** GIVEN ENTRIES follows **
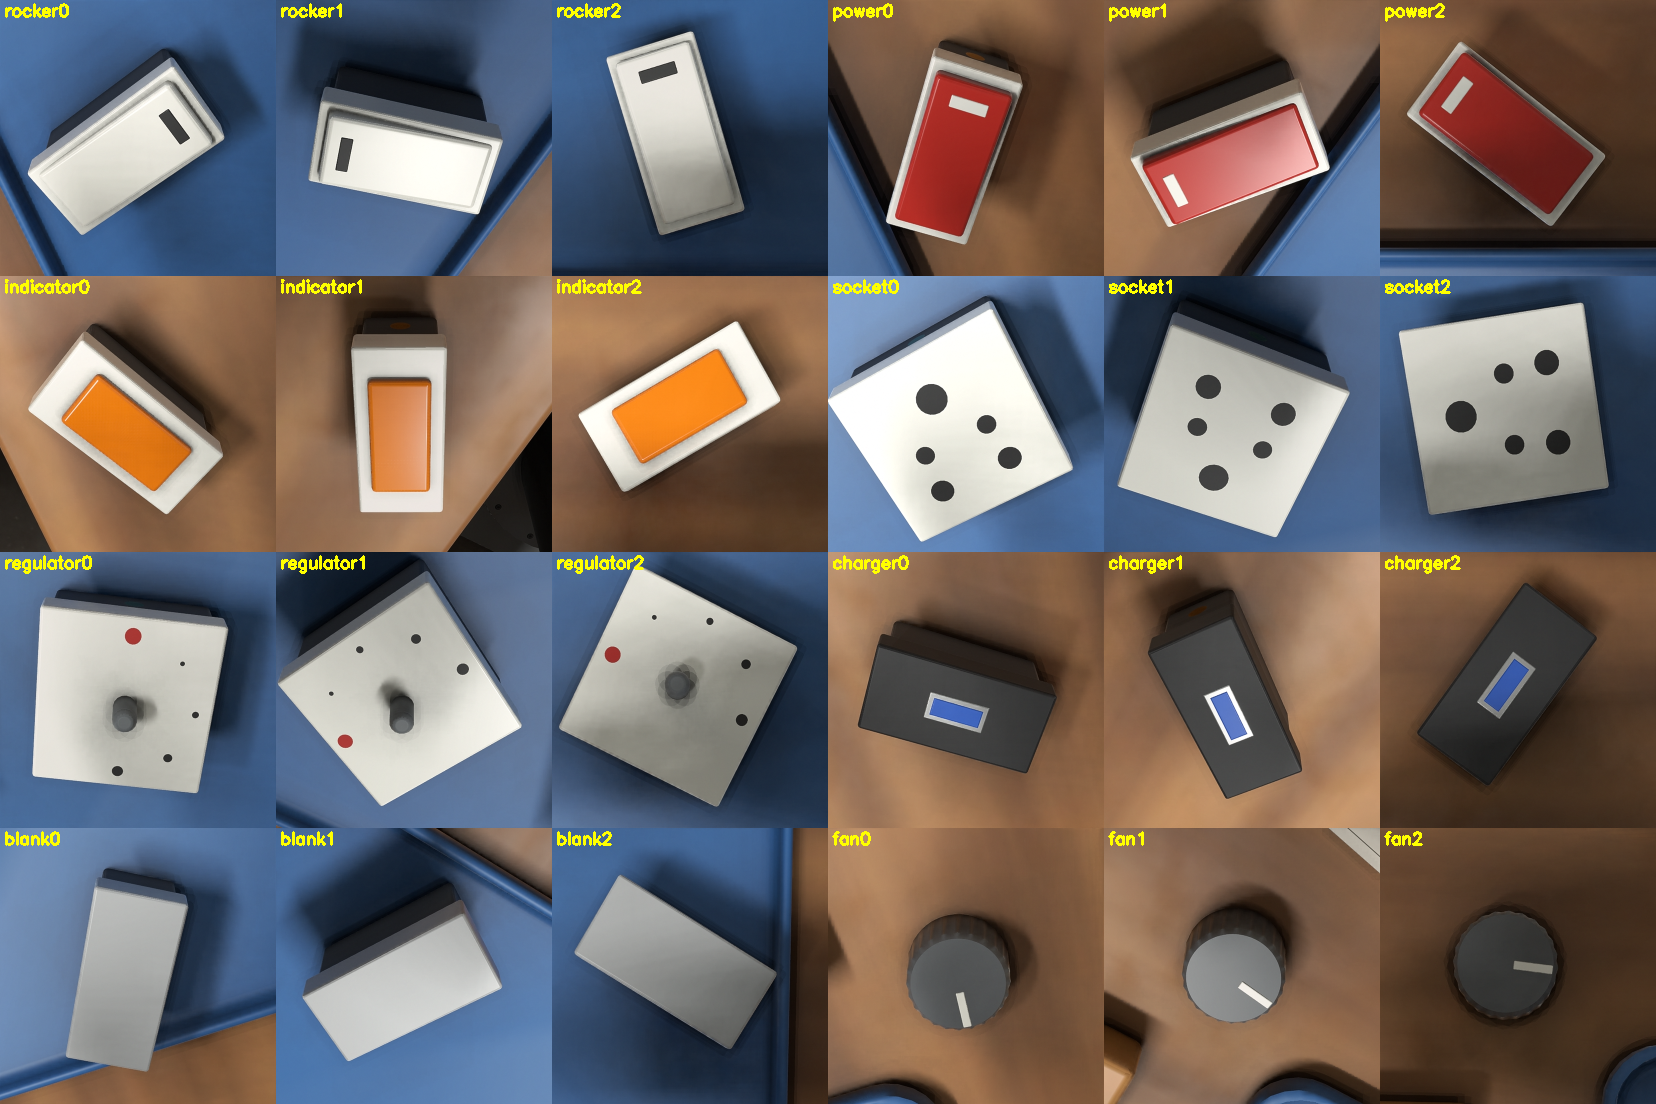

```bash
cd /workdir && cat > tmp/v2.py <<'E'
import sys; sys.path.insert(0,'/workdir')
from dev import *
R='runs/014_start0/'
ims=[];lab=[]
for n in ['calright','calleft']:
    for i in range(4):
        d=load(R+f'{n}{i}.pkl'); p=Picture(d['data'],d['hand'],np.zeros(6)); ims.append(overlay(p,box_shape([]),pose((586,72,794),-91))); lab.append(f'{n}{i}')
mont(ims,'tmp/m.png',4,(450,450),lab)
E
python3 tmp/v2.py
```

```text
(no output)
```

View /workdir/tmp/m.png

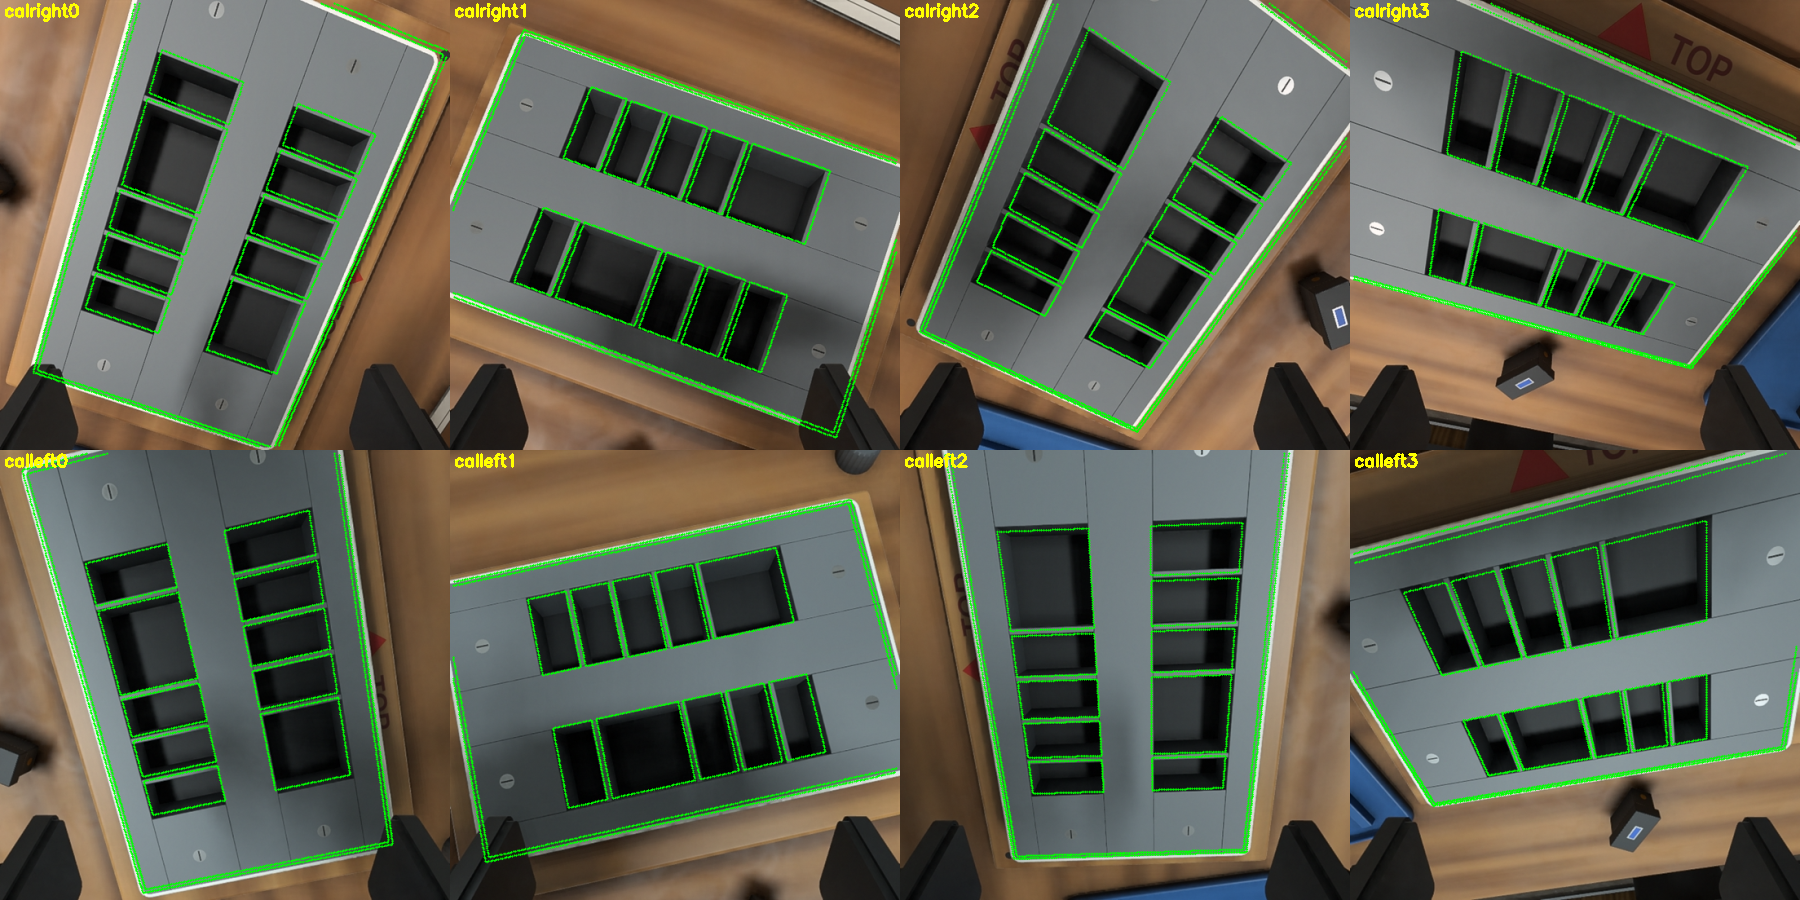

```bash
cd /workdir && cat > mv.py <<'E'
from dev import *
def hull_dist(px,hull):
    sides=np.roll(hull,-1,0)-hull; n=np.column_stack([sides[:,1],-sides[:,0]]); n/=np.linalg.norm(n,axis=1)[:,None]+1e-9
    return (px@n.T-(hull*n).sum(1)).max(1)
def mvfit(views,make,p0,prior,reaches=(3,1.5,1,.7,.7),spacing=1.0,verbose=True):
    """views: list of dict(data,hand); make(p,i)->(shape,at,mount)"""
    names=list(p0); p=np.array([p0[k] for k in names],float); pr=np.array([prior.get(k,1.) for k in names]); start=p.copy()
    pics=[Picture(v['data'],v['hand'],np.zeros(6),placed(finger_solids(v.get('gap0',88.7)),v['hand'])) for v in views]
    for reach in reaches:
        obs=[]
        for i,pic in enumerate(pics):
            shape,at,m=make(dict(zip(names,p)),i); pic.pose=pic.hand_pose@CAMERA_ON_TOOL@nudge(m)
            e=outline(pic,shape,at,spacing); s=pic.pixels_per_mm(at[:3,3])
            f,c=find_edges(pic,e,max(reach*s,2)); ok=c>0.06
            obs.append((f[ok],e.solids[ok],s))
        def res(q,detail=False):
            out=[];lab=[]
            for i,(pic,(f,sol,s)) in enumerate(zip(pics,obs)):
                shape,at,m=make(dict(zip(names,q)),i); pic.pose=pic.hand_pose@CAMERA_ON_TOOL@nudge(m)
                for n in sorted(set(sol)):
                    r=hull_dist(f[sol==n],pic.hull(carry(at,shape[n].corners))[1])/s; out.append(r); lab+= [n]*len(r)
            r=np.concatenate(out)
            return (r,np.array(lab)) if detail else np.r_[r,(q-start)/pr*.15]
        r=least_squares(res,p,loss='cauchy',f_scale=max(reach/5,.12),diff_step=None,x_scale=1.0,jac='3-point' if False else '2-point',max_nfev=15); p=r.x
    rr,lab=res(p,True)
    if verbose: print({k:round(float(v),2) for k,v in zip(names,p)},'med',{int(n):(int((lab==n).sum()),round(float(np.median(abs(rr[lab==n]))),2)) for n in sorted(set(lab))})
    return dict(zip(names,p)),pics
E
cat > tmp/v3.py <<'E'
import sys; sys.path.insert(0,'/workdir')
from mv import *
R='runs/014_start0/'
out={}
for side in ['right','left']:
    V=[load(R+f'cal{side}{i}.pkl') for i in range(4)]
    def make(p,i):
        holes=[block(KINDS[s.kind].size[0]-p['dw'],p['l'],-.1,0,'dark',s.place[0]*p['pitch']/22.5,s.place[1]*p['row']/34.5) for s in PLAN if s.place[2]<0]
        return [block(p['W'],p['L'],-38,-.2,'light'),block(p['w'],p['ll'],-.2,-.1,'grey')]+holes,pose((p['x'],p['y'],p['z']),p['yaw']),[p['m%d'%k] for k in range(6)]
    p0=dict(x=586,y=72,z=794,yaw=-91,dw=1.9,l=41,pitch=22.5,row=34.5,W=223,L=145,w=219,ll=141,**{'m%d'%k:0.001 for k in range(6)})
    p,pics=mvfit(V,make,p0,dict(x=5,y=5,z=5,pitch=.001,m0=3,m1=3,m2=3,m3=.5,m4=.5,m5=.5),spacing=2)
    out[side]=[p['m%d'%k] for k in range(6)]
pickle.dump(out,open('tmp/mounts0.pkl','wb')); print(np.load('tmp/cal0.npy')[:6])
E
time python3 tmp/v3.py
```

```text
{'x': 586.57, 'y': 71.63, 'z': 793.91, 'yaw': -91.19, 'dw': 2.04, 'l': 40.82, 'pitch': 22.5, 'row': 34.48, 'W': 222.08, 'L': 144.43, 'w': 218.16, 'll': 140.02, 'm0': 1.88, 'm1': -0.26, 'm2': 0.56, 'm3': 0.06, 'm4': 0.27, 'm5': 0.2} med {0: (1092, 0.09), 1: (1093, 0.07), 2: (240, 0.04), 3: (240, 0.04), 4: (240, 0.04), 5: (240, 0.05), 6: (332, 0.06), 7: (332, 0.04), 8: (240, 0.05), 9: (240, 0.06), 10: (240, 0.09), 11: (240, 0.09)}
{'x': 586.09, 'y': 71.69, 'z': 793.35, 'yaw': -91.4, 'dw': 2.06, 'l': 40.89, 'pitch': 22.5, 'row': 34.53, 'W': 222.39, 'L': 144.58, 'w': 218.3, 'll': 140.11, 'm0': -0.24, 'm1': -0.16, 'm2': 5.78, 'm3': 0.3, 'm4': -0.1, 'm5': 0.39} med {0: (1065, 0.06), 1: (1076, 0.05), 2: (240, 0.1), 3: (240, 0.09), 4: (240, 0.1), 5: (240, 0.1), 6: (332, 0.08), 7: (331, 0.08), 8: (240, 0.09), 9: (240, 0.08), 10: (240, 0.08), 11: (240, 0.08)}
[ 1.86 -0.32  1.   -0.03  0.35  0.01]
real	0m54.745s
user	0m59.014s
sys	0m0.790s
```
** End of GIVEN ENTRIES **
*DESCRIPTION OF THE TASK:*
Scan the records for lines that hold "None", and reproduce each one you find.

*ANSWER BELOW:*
    sides=np.roll(hull,-1,0)-hull; n=np.column_stack([sides[:,1],-sides[:,0]]); n/=np.linalg.norm(n,axis=1)[:,None]+1e-9
        r=least_squares(res,p,loss='cauchy',f_scale=max(reach/5,.12),diff_step=None,x_scale=1.0,jac='3-point' if False else '2-point',max_nfev=15); p=r.x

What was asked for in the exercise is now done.